Dangdut dalam Perspektif Kekinian
Bagian ini merupakan bagian yang
mencoba untuk menjadi sebuah kesimpulan dari sebuah cerita tentang dangdut yang
masih berlangsung hingga saat ini. Dari penjabaran panjang mengenai dangdut di
atas, sebuah pertanyaan masih harus dijawab: Di era sekarang ini, dimana
pilihan musik hampir tanpa batas, apakah dangdut masih relevan untuk dikaji? Secara
singkat, jawabannya adalah kajian tentang dangdut tidak hanya relevan tapi juga
wajib untuk dilakukan. Hal ini berkaitan dengan pandangan William Frederick
yang melihat dangdut sebagai sebuah prisma yang berguna untuk melihat kondisi
masyarakat kita. Dangdut, sebagai sebuah jenis musik populer dan seni rakyat yang
telah ada sejak tahun 1950an telah menjadi corong masyarakat yang mampu mentransformasi
kondisi-kondisi masyarakat menjadi lagu – dari yang terdengar remeh, seperti
punya pacar tetangga, hingga yang memiliki pesan moral, seperti pesan-pesan
dalam lagu-lagu Rhoma Irama. Melalui pengkajian lagu dangdut, kondisi sosial
masyarakat Indonesia bisa terlihat dengan jelas, mulai dari hubungan
antargender, hubungan antarkelas, hingga perilaku konsumsi masyarakat
Indonesia.
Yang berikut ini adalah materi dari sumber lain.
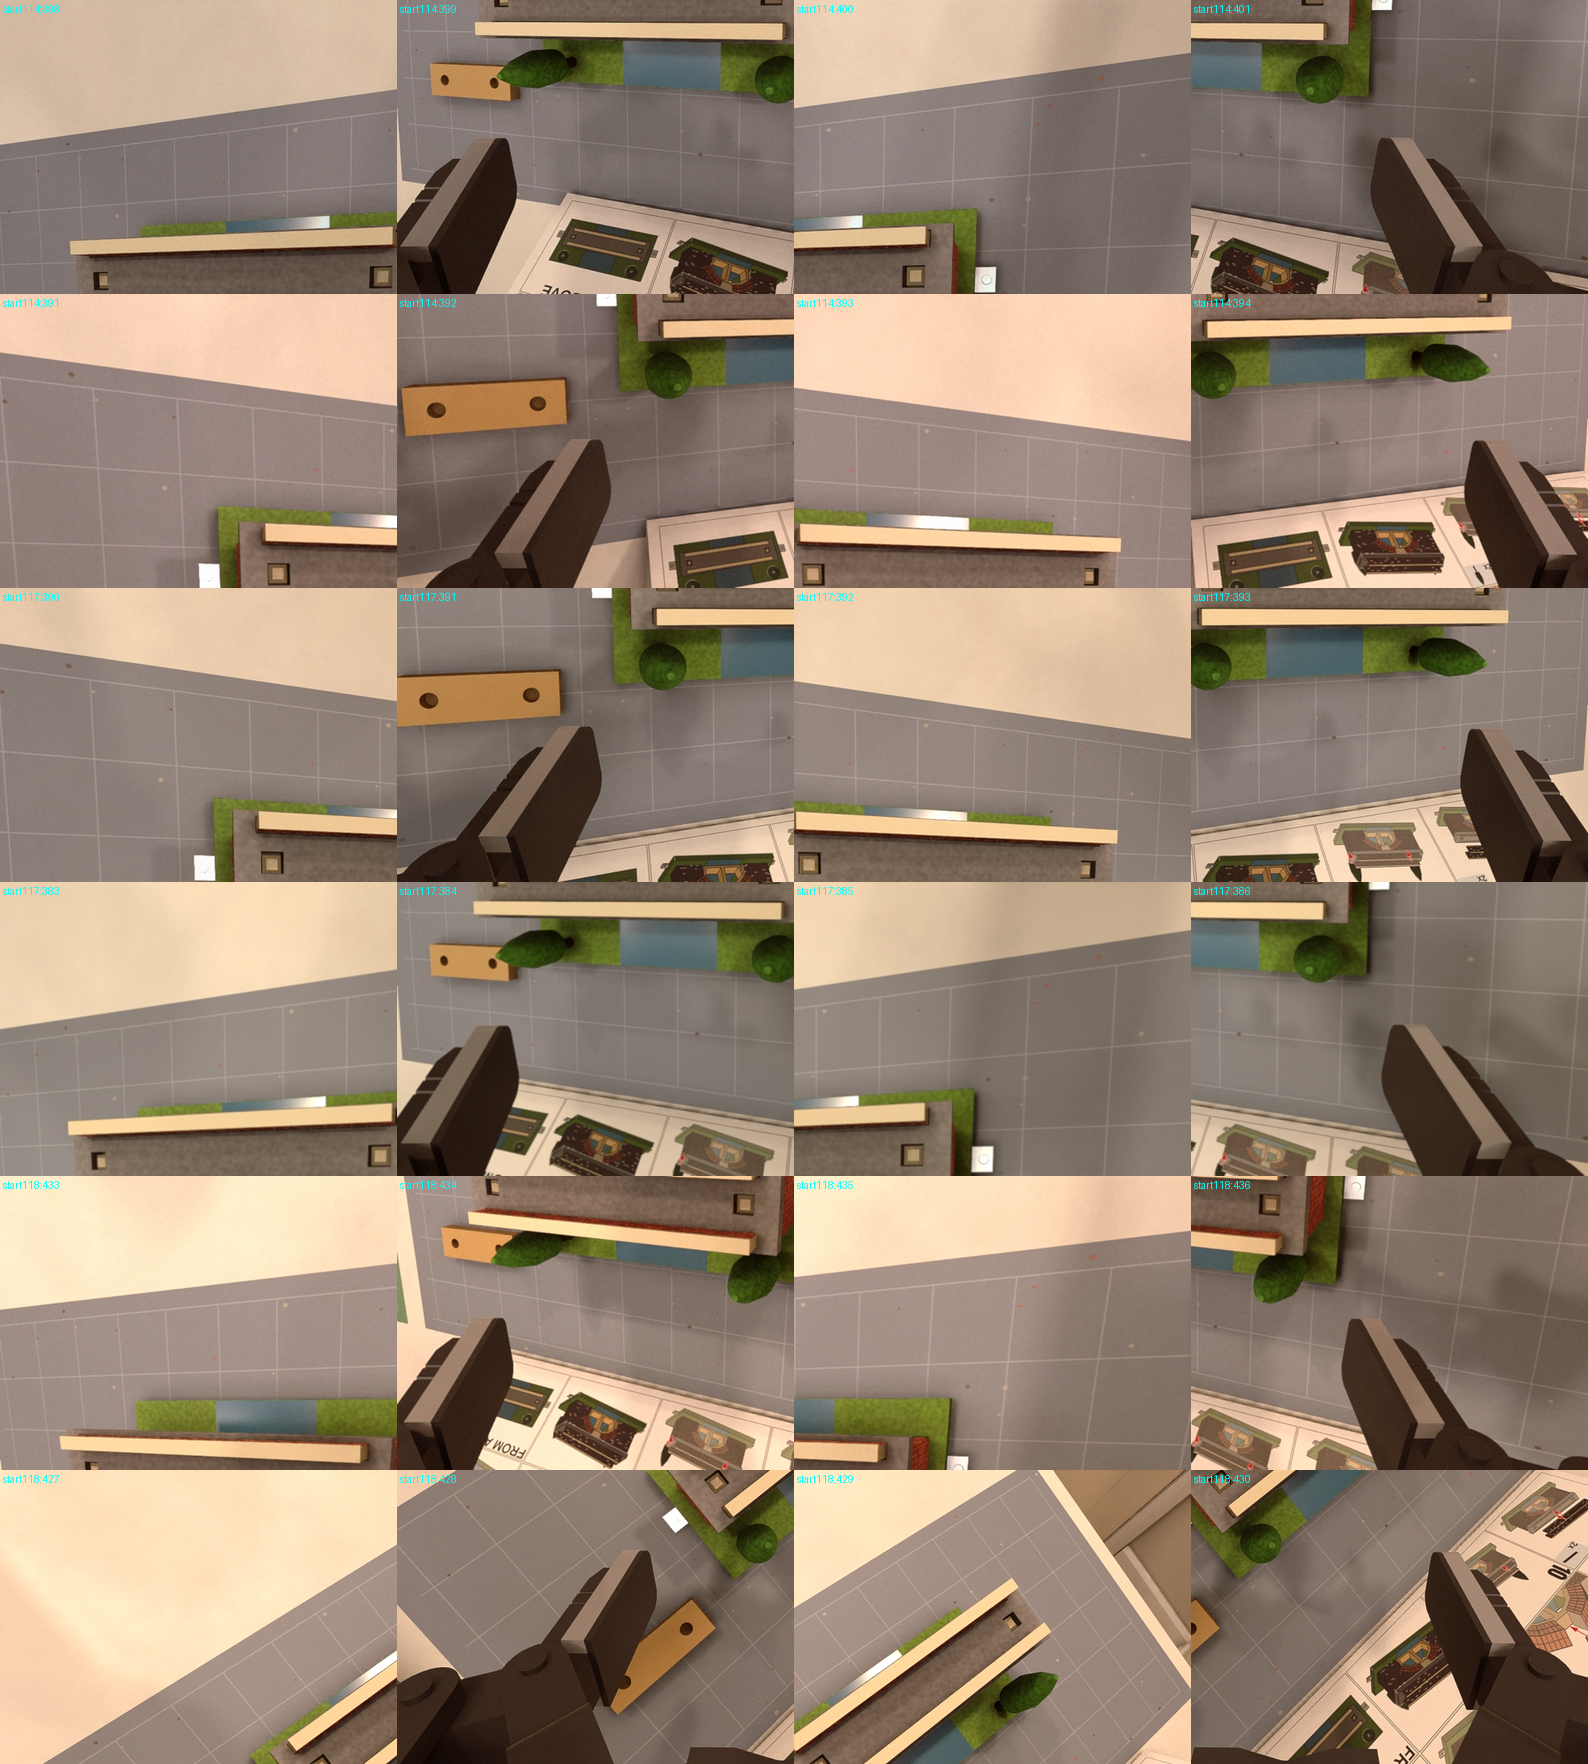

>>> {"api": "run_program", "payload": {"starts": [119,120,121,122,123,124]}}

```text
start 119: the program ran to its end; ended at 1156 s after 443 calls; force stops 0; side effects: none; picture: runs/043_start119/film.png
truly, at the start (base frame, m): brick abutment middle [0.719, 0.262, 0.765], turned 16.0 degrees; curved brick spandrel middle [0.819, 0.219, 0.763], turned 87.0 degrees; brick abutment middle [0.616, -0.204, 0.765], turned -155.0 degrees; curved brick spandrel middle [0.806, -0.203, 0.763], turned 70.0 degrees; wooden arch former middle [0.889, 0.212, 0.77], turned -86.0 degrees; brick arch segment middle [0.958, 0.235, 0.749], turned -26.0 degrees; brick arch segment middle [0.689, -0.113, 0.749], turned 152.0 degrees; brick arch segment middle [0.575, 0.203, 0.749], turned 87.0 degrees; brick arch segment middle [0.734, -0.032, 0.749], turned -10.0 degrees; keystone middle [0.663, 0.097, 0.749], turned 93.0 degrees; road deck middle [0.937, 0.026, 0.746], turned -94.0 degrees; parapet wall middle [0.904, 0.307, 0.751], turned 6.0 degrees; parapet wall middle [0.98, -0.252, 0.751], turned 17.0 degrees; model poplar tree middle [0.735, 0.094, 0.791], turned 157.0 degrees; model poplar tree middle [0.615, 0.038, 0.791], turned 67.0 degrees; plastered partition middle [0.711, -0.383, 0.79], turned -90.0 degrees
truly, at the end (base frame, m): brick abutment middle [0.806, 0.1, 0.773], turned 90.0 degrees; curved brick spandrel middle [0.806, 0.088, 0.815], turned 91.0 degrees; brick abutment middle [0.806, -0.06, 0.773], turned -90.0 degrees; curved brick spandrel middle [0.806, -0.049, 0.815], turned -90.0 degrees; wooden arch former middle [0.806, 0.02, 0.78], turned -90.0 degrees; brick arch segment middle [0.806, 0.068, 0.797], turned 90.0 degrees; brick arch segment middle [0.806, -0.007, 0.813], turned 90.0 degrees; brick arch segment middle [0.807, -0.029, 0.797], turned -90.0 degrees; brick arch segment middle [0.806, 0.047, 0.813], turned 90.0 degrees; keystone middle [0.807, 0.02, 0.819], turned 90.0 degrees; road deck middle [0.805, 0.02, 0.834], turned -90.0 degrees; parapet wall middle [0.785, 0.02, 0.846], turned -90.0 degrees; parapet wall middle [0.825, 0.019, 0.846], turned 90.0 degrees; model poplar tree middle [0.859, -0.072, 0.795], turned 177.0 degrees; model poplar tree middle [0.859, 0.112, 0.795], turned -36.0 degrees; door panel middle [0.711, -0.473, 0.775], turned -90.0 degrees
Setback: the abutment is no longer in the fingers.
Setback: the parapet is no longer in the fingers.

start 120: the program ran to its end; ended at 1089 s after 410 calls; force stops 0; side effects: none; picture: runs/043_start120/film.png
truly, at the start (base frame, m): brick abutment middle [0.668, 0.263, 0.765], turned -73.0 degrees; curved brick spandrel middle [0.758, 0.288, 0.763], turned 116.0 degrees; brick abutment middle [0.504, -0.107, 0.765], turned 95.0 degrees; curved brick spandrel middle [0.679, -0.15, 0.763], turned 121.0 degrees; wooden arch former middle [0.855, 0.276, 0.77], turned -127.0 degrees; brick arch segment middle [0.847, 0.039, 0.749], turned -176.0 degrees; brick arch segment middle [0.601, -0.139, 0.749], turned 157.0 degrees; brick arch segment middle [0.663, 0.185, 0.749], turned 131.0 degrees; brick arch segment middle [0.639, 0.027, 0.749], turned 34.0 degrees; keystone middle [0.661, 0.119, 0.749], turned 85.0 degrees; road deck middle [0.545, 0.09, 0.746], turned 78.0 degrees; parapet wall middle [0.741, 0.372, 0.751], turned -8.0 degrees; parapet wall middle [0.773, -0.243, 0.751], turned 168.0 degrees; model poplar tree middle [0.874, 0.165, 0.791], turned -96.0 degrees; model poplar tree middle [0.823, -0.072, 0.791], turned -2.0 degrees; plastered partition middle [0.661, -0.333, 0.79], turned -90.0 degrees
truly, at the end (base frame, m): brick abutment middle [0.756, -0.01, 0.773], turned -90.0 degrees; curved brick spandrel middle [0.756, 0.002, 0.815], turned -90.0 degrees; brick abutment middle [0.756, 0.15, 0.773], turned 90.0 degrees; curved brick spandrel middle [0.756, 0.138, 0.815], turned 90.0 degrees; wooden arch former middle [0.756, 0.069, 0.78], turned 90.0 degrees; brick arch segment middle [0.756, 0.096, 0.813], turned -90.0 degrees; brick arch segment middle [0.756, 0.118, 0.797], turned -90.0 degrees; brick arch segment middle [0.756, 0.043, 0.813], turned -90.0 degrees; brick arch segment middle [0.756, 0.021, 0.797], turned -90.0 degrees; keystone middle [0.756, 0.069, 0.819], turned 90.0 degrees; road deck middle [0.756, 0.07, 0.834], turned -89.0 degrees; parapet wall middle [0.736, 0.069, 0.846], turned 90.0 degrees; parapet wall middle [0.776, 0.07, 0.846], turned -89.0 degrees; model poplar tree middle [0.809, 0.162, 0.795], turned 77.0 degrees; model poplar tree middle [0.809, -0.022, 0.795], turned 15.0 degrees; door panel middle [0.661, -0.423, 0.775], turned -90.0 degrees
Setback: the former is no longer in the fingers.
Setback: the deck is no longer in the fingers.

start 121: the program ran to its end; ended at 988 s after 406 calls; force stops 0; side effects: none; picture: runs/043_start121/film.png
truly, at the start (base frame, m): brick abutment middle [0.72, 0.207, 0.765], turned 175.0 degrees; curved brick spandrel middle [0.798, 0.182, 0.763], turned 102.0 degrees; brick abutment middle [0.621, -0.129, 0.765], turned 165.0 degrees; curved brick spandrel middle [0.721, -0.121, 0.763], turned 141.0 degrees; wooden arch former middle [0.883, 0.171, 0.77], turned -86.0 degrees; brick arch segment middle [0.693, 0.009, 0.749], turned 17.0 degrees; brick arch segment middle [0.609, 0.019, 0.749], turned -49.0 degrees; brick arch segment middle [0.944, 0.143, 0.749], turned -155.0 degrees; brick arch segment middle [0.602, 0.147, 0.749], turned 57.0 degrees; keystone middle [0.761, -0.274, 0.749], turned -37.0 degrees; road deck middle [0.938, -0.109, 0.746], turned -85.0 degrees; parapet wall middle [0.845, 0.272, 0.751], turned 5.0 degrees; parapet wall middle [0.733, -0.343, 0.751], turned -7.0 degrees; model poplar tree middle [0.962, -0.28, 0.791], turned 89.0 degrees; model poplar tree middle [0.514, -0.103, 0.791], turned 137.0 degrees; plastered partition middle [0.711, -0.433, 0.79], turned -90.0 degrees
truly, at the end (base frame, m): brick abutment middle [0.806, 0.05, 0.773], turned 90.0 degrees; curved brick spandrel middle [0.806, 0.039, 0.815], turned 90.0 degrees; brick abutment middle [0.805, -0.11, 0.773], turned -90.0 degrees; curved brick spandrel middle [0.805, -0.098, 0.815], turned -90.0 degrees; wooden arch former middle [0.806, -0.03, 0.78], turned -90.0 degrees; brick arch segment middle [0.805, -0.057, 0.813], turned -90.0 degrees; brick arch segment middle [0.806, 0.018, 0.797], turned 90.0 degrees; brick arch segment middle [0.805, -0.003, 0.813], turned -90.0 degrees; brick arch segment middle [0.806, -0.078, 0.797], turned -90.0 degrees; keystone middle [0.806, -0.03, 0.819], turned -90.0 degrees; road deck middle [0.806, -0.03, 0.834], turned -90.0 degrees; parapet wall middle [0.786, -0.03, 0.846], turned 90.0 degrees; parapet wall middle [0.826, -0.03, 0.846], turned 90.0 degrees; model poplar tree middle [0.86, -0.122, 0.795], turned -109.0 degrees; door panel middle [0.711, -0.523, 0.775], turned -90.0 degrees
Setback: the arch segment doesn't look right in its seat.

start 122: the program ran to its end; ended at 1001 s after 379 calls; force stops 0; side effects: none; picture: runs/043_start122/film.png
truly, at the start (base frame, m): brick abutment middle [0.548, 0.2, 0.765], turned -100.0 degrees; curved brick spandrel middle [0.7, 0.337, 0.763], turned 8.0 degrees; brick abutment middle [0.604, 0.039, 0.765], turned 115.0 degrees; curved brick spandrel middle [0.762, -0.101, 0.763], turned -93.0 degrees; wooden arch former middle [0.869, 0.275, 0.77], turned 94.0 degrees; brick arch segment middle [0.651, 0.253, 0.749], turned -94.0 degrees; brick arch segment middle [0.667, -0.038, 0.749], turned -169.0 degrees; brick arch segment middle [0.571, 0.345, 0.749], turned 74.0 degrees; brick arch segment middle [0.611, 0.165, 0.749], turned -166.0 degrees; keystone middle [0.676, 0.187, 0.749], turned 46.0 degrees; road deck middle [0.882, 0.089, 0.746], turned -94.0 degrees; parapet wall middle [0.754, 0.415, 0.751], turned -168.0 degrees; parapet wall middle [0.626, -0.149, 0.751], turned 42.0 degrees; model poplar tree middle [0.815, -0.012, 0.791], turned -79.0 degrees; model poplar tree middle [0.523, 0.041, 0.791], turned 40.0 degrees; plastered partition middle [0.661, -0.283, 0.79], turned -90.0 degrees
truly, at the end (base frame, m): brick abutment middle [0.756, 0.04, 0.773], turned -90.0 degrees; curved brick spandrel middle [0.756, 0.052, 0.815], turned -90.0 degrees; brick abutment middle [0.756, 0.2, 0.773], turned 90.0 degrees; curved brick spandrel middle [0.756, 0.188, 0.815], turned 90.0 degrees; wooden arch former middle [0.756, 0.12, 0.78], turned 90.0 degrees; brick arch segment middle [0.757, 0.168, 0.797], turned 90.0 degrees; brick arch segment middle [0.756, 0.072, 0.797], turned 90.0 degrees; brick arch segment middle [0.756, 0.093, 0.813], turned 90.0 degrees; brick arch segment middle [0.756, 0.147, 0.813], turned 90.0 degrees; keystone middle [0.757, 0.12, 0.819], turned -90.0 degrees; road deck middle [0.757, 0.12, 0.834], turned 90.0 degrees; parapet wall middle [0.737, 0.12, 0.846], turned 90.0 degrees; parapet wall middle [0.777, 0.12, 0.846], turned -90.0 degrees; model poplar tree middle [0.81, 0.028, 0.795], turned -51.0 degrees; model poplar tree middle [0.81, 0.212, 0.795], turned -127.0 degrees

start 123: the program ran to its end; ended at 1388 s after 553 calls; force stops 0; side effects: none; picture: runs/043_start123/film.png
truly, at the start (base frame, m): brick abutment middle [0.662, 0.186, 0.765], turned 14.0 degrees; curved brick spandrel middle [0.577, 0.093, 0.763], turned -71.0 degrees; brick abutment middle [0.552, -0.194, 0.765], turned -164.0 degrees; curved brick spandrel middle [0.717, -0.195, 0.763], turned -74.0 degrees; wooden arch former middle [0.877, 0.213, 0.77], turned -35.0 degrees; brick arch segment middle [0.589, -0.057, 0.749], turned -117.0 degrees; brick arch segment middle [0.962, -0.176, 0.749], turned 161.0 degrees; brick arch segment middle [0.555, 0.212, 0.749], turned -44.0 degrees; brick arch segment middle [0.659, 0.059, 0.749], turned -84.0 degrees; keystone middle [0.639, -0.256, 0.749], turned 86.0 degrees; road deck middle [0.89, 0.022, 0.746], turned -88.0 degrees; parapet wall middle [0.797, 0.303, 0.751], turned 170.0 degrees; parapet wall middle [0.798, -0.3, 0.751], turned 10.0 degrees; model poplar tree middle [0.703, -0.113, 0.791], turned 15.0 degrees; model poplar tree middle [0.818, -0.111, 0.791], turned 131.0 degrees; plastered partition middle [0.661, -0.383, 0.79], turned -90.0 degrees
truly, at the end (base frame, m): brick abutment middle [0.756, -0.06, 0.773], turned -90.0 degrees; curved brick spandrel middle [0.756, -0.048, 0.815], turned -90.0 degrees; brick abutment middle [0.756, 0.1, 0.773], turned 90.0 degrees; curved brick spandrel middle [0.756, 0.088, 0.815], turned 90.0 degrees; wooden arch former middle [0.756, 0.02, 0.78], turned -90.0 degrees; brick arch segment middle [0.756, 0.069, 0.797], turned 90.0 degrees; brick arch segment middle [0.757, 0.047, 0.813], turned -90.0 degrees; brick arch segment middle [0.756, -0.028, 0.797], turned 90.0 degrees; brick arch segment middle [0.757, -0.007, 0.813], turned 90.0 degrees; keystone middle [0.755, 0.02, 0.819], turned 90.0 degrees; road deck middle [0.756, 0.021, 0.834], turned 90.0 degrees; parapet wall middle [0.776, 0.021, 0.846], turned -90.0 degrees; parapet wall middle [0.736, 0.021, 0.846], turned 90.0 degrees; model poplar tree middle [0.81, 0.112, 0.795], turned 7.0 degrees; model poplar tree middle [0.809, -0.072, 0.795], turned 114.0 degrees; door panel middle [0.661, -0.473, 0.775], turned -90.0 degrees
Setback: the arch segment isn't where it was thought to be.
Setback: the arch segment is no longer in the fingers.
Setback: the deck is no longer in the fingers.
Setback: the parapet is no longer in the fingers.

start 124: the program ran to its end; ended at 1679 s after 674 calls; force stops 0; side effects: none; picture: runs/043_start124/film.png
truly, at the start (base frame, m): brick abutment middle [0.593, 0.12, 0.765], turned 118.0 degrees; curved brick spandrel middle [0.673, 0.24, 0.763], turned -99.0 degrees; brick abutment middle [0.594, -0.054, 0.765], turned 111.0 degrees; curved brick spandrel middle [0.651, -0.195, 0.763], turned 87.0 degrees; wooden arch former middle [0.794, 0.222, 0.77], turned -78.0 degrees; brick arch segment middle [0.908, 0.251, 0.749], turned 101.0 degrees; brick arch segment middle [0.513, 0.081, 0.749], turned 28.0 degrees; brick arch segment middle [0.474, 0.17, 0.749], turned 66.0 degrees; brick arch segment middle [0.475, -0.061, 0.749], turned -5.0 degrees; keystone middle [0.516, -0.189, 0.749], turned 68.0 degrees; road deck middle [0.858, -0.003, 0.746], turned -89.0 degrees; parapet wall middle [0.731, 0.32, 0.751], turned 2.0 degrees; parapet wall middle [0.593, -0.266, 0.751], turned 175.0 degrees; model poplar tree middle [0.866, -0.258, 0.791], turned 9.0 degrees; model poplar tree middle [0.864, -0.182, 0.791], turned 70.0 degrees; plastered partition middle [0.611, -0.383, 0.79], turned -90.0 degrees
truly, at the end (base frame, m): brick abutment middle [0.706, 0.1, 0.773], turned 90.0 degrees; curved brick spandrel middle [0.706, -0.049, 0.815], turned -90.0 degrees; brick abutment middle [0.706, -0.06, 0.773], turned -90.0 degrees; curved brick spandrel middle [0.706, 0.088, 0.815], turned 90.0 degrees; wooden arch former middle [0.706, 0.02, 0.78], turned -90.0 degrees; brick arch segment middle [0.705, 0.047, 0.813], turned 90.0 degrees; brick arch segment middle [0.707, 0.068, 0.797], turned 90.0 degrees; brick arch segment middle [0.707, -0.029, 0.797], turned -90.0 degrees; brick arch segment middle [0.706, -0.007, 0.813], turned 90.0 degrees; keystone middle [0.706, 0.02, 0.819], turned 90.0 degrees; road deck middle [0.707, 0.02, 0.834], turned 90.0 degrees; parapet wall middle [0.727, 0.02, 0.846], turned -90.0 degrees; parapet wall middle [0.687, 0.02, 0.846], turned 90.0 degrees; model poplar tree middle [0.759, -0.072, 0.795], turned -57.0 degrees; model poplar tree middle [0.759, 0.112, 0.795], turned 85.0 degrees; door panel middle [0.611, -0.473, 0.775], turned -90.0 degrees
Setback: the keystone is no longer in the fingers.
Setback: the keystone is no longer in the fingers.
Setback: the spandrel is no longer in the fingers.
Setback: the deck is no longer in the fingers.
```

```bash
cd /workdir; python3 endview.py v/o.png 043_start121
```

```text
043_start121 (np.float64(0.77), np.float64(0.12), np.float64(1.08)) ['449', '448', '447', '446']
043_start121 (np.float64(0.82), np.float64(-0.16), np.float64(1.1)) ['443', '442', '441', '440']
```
Pengkajian musik dangdut pada dasarnya adalah sebuah upaya pembacaan
barometer sosial masyarakat Indonesia yang dinamikanya terus berkembang.
Akhir kata, penulis
menyadari tulisan ini memiliki banyak kesalahan karena keterbatasan penulis.
Akan tetapi, penulis tidak memungkiri adanya kebenaran yang terkandung di dalam
tulisan ini. Untuk itu, penulis mengajak pembaca sekalian untuk terus belajar, berdiskusi,
dan bertukar pikiran untuk terus mengembangkan tulisan ini hingga mencapai
kebenaran yang tertinggi.
DAFTAR PUSTAKA
· Frederick,
William H. “Rhoma Irama And The Dangdut Style: Aspects Of Contemporary Indonesian Popular Culture.” Indonesia, 1982: 102-130.
· Strinati,
Dominic. Popular Culture : Pengantar Menuju Teori Budaya Populer.
Penerbit Ar Ruzz Medi, n.d.
· Weintraub,
Andrew. Dangdut: Musik, Identitas, dan Budaya Indonesia. Translated by
Arif Bagus Prasetyo. Kepustakaan Populer Gramedia, 2012.